The important thing that Wiener and the backers of the free-transit movement fail to understand is that prices provide critical signals to both users and producers indicating what something is worth. If prices are low, users will want more but producers will provide less. If prices are high, producers will make more but some users might be discouraged from purchases. If transit ridership is declining even though three-fourths of the cost of transit is subsidized by taxpayers, that’s a signal that transit really isn’t worth much to potential travelers.
Conclusions
The latest data show that ridership is declining despite increased spending on transit. The reason for that is that transit is not capable of competing against other modes of travel. Rather than trying to figure out how to “save transit,” people who care about mobility, low-income people, and the environment should worry about making sure that what replaces transit does so economically, safely, and with environmental sensitivity.

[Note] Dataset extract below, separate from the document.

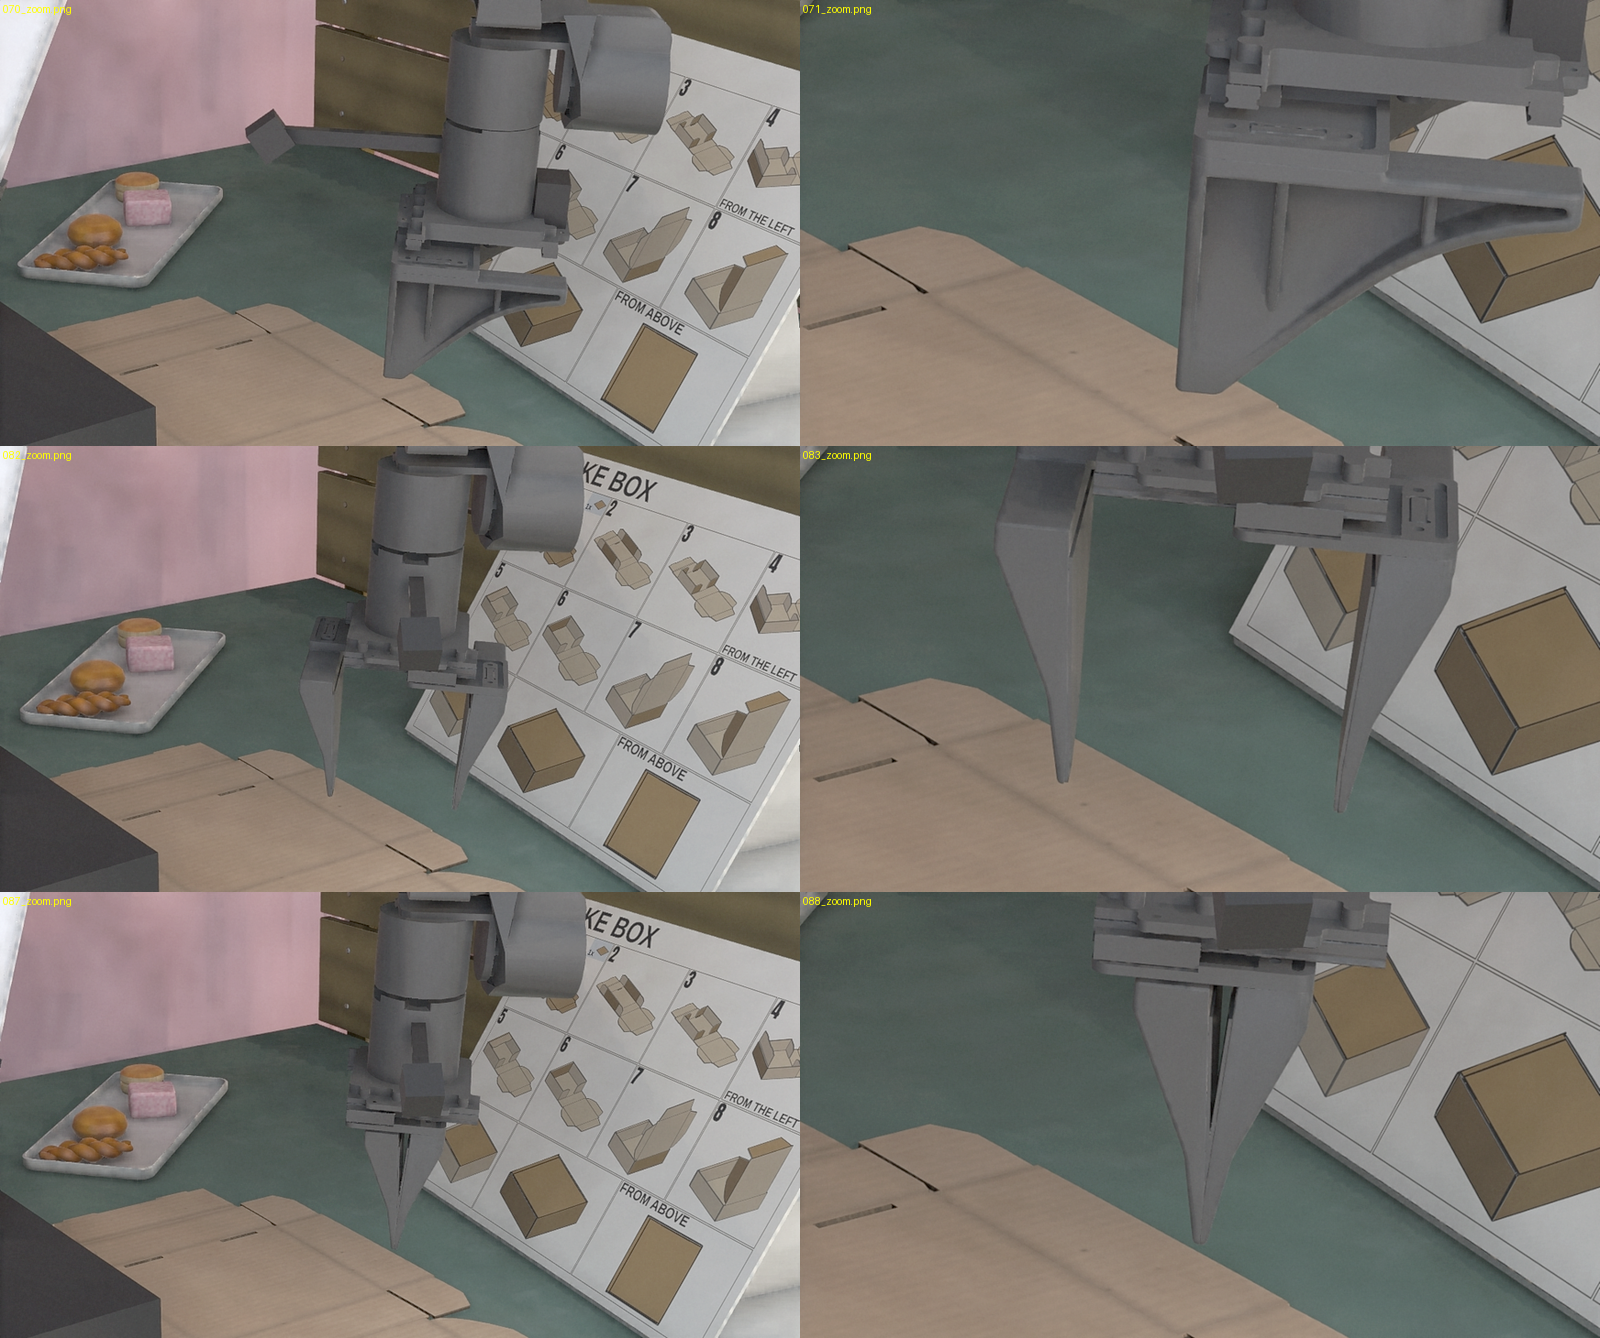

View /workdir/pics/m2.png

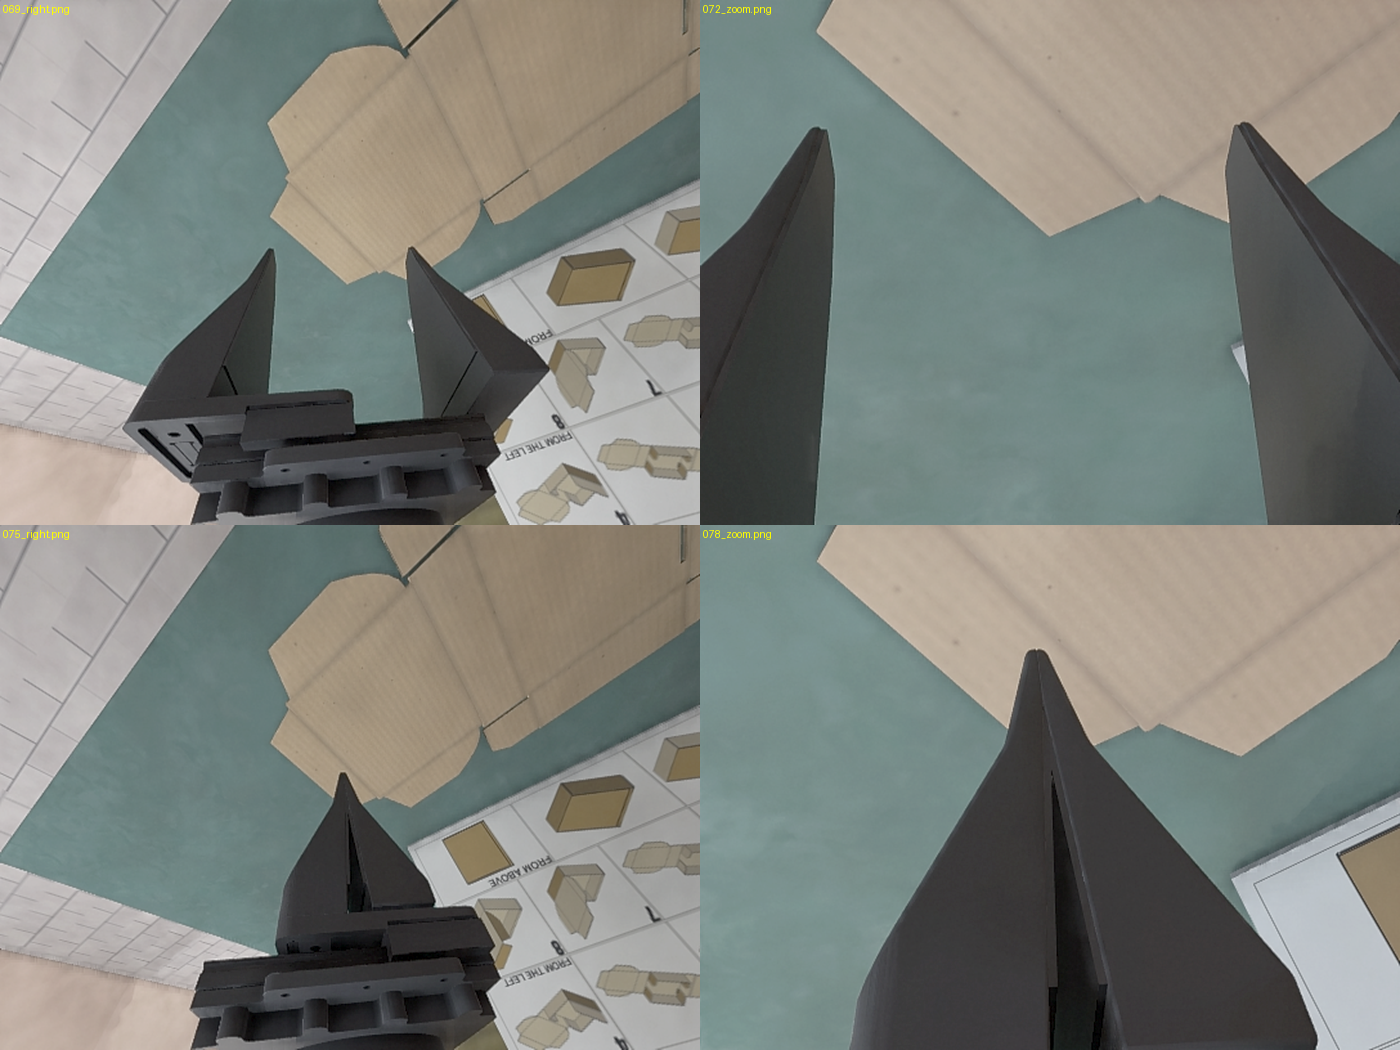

The 2018 National Transit Database includes more than 30 spreadsheets that are sometimes difficult to understand. The Antiplanner has collapsed the most useful data into a single spreadsheet showing ridership, passenger miles, service, fares, costs, and other data. The raw data for every transit agency and mode are in rows 1 through 4320 and columns A through Y.
Columns Z and AA are the Antiplanner’s calculations of energy consumption and greenhouse gas emissions that will be discussed in detail in next week’s policy brief. Columns AB through AQ are calculations of such indicators as miles per hour, average vehicle occupancies, fares per trips/passenger mile, and costs per trip, passenger mile, and vehicle revenue mile. Summaries by mode are in rows 4327 through 4368. Summaries by urban area are in rows 4380 through 4870.
One item that is questionable is column Y, the miles of rail transit. The data in the spreadsheet providing this information was entered inconsistently, so check the numbers in this column before quoting them. Fortunately, these numbers aren’t needed for any later calculations.
I’d be curious what some of the agencies numbers look like before and after dedicated taxes were enacted. It seems like a few areas have enacted dedicated taxes for transit. Does that extra revenue lead to that area carrying a higher proportion of transit riders? How about when compared to metros that didn’t enact it?
Congress incentivizes bad behavior……….for everything in life.
But as long as federal dollars tease the ambitions for short career politicians to leave lasting legacies.